As spring is coming and our hopes for the best are blooming inexplicably sometimes – like the trees in our backyard – I’ve decided to focus myself on creating a list of good signs showing that the agile coaching endeavor is on the right path.

I am a Business Process Consultant with specialization in SAP Activate and Agile methodologies, supporting implementation projects for SAP S/4HANA and SAP Commerce solutions. I have delivered hundreds of hours of trainings on Agile and workshops to SAP customers followed by even more days of coaching on the job, as SCRUM Master or as both Agile Coach and SCRUM Master in the previously mentioned implementation projects.

I’m coaching for agility adoption teams in medium, large and very large size implementation projects in which many of the members are only meeting for the project duration, are coming from several companies and very often, from different countries and cultures.

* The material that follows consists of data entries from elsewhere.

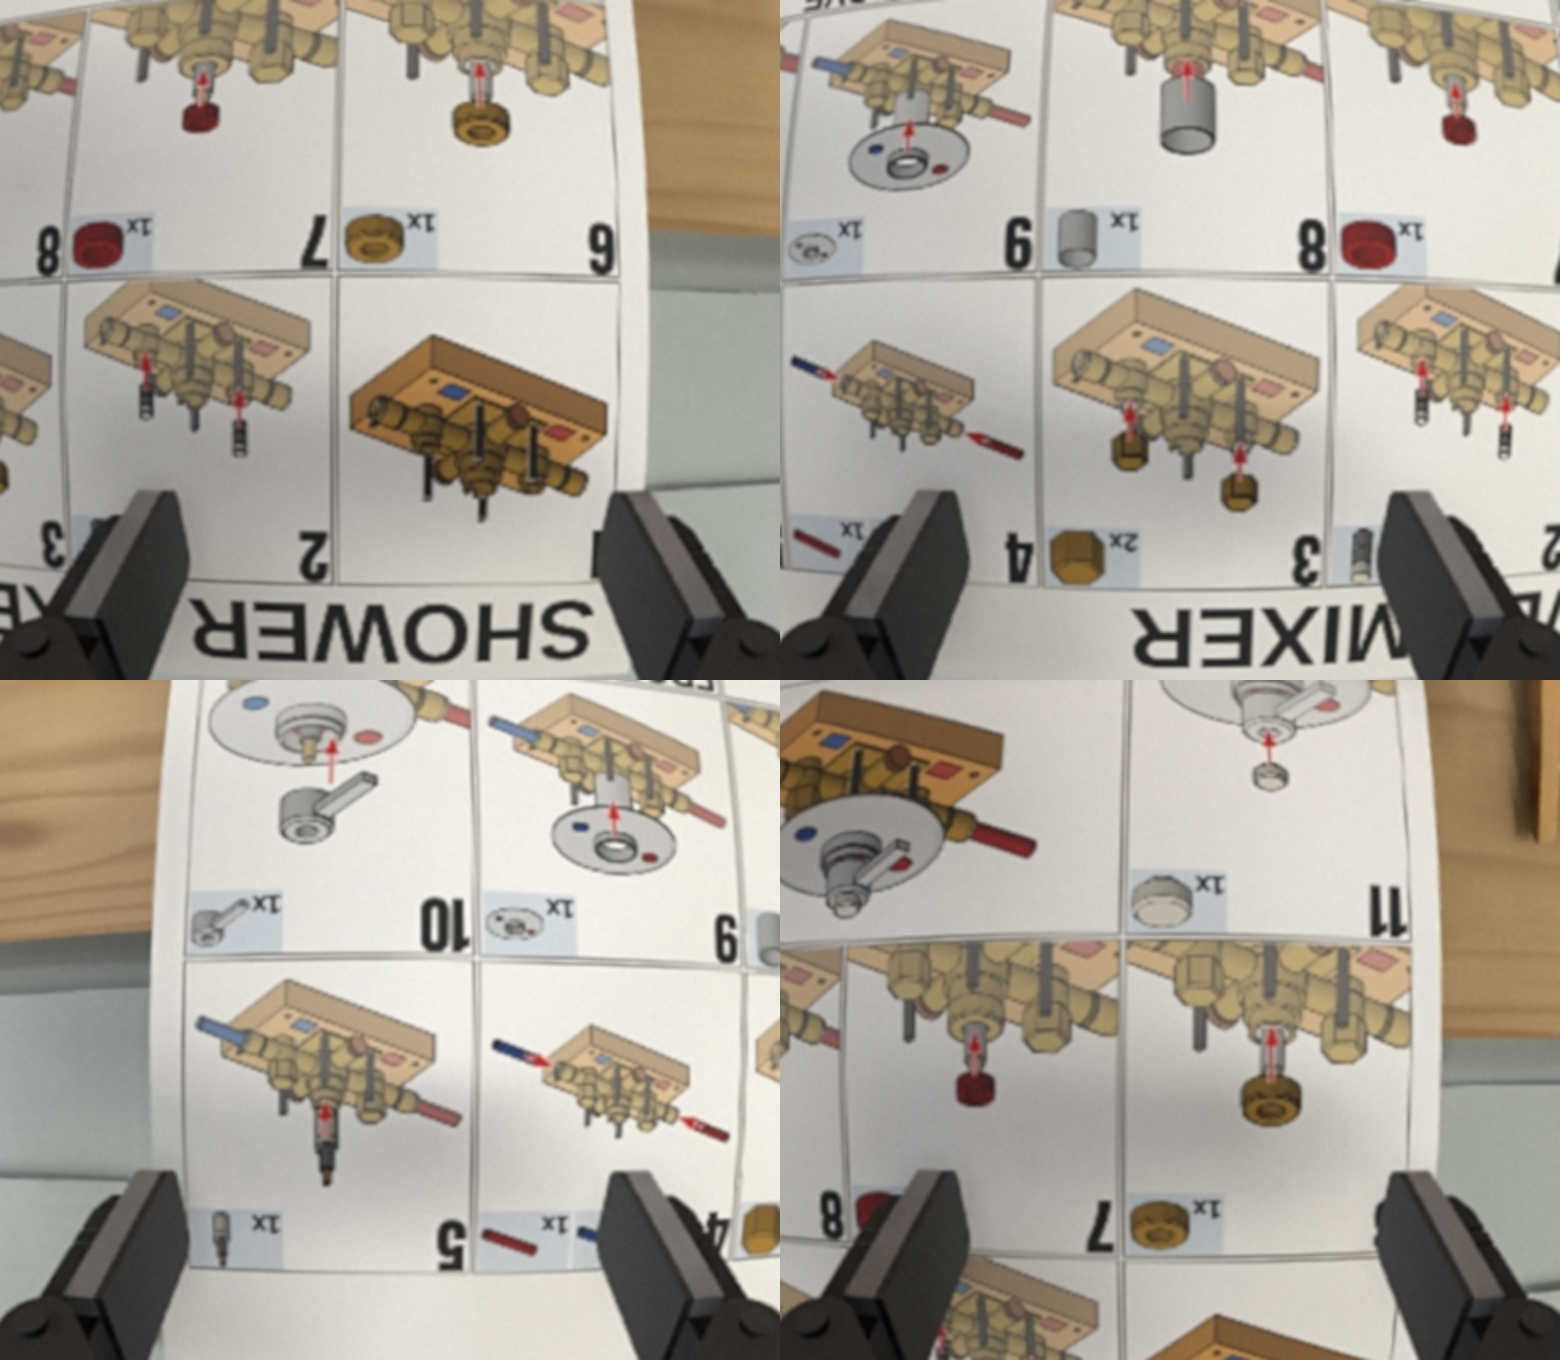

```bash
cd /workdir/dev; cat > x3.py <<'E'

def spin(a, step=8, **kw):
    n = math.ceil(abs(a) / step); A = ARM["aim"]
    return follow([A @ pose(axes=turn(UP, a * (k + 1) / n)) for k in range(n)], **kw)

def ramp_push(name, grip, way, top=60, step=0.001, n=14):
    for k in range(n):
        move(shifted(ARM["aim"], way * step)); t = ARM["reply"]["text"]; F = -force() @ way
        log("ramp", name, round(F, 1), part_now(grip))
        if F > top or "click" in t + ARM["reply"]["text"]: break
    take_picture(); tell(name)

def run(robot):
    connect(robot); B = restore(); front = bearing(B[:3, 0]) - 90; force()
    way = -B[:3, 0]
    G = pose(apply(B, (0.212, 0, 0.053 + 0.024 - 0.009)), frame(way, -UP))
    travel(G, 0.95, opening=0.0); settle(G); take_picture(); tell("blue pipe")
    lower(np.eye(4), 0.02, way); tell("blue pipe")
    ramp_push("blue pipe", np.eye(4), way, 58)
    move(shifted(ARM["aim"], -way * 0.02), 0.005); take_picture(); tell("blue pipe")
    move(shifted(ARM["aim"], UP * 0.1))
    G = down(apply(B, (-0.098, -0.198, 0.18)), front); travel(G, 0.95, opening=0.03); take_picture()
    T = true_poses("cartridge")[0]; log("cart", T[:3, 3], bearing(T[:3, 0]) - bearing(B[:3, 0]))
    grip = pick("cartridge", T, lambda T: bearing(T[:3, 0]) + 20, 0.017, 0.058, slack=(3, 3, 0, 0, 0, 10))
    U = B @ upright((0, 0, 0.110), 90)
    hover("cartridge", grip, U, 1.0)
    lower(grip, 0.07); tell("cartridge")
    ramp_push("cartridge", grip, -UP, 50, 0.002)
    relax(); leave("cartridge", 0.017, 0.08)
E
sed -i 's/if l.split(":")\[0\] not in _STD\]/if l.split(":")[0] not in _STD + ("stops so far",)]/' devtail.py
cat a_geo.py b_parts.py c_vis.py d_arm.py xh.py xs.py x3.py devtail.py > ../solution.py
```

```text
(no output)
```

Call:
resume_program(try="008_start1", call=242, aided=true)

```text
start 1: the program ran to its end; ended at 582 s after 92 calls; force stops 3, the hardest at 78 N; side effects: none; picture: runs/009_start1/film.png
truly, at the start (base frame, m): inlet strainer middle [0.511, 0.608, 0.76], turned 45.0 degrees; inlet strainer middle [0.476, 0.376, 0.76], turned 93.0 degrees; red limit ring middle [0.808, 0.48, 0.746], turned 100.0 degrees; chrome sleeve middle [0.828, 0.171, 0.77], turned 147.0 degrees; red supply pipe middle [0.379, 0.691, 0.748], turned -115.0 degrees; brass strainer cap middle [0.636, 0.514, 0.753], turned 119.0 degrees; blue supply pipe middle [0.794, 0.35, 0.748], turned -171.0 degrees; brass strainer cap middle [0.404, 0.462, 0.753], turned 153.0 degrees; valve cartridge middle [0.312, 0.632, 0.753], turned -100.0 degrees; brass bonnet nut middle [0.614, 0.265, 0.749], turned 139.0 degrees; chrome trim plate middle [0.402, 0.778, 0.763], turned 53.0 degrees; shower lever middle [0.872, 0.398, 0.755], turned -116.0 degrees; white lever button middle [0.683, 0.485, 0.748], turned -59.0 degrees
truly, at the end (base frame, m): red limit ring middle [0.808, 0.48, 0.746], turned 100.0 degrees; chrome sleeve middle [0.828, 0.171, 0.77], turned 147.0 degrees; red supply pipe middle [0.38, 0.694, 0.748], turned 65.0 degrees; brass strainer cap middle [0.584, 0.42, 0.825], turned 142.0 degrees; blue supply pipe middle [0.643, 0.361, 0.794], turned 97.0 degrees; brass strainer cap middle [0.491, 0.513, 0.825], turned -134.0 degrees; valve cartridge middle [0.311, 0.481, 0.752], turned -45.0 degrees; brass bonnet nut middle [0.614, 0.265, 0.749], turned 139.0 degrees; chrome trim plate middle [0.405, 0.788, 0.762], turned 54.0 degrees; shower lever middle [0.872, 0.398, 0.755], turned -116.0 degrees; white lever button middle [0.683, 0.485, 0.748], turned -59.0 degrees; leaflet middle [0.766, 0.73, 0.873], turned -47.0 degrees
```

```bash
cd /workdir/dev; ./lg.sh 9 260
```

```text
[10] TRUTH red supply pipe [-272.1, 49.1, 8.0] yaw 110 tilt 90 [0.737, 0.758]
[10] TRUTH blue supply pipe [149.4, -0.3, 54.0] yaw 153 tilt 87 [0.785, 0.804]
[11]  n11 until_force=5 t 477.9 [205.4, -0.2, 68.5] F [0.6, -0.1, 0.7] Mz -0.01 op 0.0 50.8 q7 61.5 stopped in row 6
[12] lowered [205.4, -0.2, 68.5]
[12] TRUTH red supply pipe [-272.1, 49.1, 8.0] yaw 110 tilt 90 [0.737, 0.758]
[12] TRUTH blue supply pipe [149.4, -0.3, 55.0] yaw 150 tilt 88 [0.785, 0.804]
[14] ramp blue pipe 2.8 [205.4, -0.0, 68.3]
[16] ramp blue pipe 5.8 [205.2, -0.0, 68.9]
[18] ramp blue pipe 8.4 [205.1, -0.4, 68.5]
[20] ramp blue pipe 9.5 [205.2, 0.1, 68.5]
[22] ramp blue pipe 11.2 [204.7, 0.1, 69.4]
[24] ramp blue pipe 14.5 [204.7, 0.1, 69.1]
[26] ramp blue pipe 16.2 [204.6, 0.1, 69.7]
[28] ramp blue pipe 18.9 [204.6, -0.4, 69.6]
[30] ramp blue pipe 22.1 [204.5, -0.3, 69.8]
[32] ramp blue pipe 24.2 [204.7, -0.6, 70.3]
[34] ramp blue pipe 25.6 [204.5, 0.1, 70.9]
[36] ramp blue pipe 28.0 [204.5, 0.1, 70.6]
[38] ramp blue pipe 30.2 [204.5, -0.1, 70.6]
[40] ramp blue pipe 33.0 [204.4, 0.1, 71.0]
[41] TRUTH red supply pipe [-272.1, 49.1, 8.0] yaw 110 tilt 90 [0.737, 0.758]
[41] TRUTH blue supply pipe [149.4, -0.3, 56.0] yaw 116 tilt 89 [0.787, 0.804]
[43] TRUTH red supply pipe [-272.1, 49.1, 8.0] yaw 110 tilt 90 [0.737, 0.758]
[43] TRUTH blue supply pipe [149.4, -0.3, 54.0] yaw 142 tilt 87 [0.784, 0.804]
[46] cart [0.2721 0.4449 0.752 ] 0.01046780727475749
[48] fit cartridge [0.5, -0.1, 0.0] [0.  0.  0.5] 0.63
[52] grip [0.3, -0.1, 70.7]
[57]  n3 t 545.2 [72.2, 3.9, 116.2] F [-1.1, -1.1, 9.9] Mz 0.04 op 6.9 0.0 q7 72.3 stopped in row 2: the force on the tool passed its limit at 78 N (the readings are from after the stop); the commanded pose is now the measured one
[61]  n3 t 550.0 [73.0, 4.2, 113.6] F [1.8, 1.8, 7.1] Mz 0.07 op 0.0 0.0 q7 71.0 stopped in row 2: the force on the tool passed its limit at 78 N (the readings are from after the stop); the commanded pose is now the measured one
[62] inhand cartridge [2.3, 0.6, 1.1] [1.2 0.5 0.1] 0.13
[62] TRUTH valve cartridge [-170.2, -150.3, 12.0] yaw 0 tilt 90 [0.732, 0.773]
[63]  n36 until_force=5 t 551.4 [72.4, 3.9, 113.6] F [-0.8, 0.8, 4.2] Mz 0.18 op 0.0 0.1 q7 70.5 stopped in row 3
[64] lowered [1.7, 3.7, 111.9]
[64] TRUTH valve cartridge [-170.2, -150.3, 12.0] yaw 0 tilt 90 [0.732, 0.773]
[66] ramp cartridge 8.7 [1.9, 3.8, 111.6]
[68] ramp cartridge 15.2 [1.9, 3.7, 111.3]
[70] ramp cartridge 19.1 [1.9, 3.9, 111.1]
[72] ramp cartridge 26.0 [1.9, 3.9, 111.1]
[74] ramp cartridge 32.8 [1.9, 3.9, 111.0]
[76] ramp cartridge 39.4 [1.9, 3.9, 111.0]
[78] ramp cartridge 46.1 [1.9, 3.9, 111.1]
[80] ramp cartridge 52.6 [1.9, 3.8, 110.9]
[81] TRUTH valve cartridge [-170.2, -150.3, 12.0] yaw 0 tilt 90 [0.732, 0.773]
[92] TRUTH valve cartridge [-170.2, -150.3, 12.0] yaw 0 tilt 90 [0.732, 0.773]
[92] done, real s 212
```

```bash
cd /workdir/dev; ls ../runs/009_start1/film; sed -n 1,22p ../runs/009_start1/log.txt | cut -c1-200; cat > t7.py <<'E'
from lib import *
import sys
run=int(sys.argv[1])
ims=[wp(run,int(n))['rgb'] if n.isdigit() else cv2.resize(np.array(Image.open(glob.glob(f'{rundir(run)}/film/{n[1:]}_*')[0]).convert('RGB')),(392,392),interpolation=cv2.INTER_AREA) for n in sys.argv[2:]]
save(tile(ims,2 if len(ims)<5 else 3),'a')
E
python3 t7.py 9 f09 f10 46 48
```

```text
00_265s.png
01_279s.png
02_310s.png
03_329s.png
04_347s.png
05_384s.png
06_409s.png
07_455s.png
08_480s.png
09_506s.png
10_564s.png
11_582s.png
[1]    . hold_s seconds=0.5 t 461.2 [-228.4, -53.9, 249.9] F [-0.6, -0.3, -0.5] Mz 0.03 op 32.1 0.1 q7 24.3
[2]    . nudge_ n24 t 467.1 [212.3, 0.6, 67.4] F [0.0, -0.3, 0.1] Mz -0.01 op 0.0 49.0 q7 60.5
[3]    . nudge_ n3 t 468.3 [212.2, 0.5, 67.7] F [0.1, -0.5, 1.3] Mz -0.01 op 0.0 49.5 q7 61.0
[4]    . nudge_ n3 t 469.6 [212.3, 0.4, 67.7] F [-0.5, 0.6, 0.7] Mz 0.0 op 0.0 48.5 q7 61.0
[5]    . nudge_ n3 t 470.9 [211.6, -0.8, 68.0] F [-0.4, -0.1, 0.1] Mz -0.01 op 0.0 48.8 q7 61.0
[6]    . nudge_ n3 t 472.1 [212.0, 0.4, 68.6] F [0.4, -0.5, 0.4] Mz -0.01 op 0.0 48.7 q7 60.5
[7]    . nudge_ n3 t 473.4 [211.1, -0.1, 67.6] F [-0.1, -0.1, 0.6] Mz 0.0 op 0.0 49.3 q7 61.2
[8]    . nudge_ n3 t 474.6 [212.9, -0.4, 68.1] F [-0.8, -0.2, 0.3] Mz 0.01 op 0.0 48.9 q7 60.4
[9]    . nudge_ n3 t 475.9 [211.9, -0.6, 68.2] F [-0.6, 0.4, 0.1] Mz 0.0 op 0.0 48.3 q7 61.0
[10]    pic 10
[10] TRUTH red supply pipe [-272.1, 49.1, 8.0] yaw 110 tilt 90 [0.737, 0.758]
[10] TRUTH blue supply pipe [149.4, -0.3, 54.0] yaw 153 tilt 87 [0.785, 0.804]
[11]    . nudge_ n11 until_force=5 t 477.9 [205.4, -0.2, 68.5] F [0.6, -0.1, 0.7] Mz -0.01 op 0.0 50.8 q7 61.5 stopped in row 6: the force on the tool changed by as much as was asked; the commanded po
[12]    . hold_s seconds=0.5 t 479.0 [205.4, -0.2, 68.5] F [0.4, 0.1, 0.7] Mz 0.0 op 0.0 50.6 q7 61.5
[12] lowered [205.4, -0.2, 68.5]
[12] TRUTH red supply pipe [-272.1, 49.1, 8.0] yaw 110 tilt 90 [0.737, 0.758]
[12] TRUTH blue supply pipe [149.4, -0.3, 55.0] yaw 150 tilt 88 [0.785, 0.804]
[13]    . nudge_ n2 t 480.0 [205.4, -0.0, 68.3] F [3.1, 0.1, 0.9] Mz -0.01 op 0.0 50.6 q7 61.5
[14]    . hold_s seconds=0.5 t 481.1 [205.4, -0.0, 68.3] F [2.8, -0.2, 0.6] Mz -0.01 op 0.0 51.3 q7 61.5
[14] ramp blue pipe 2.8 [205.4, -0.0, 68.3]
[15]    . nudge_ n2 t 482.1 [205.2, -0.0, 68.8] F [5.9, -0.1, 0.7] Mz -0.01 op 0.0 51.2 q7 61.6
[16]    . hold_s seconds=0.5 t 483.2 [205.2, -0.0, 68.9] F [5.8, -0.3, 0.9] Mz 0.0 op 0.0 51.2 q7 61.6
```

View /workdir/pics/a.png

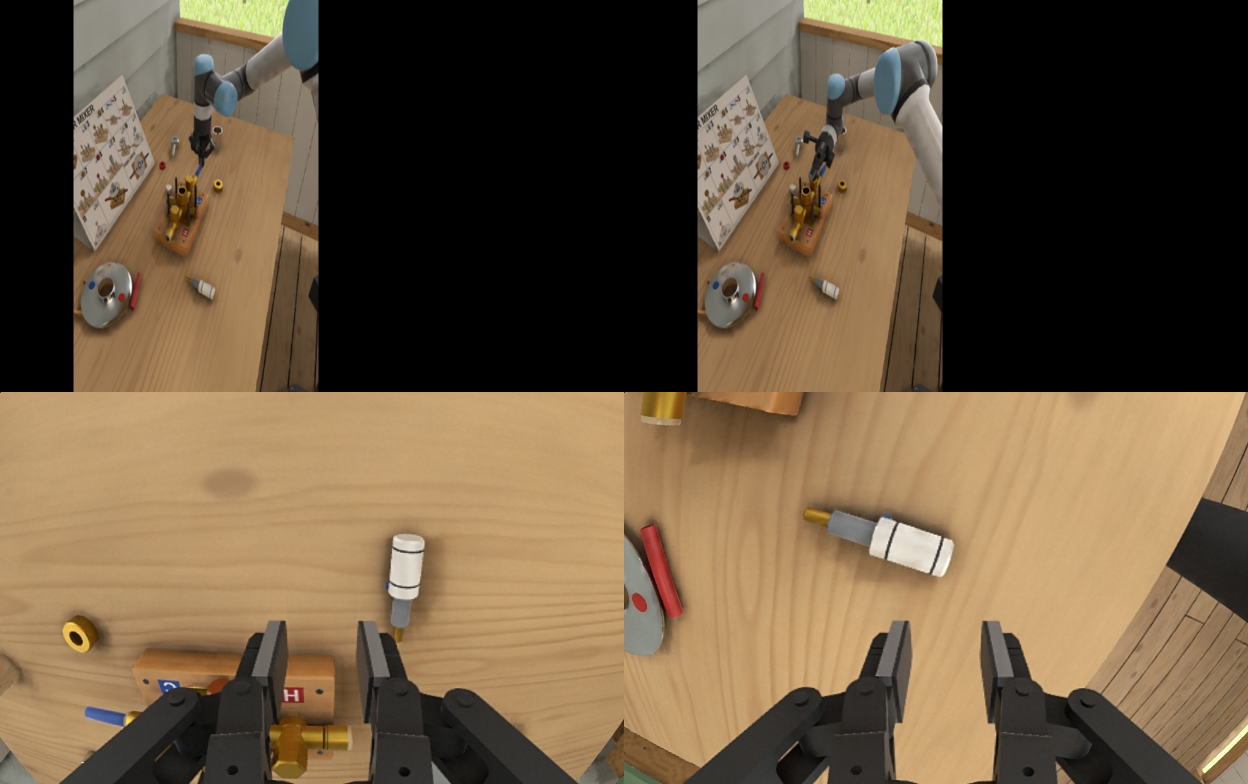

Some of these companies are having already the Agile mindset and are already implementing Agile practices and some are very new to it. I’m working with management, business and technical consultants and the most satisfying moments in my work are when the people I’m coaching to agility are living their “Aha!” moment that pushes them one step further towards agility.

That sudden revelation one has is my indication that we’re doing well in our transformation!

Applying the “build to budget” concept in the Agile implementation project can be quite a complex demand for somebody new with the Product Owner role. In the projects I was part of, the Product Owner role is usually taken by a Business Process Owner, a Business Process Expert or by an IT Lead who is knowledgeable, has enough courage and gets the delegation to decide on the behalf of his company.

If a new User Story appears as needful for the solution or the complexity of an already identified User Story is higher than preliminarily estimated, in a “build to budget” approach means that something needs to be taken out from the backlog to make room, to accommodate and to adapt to the news.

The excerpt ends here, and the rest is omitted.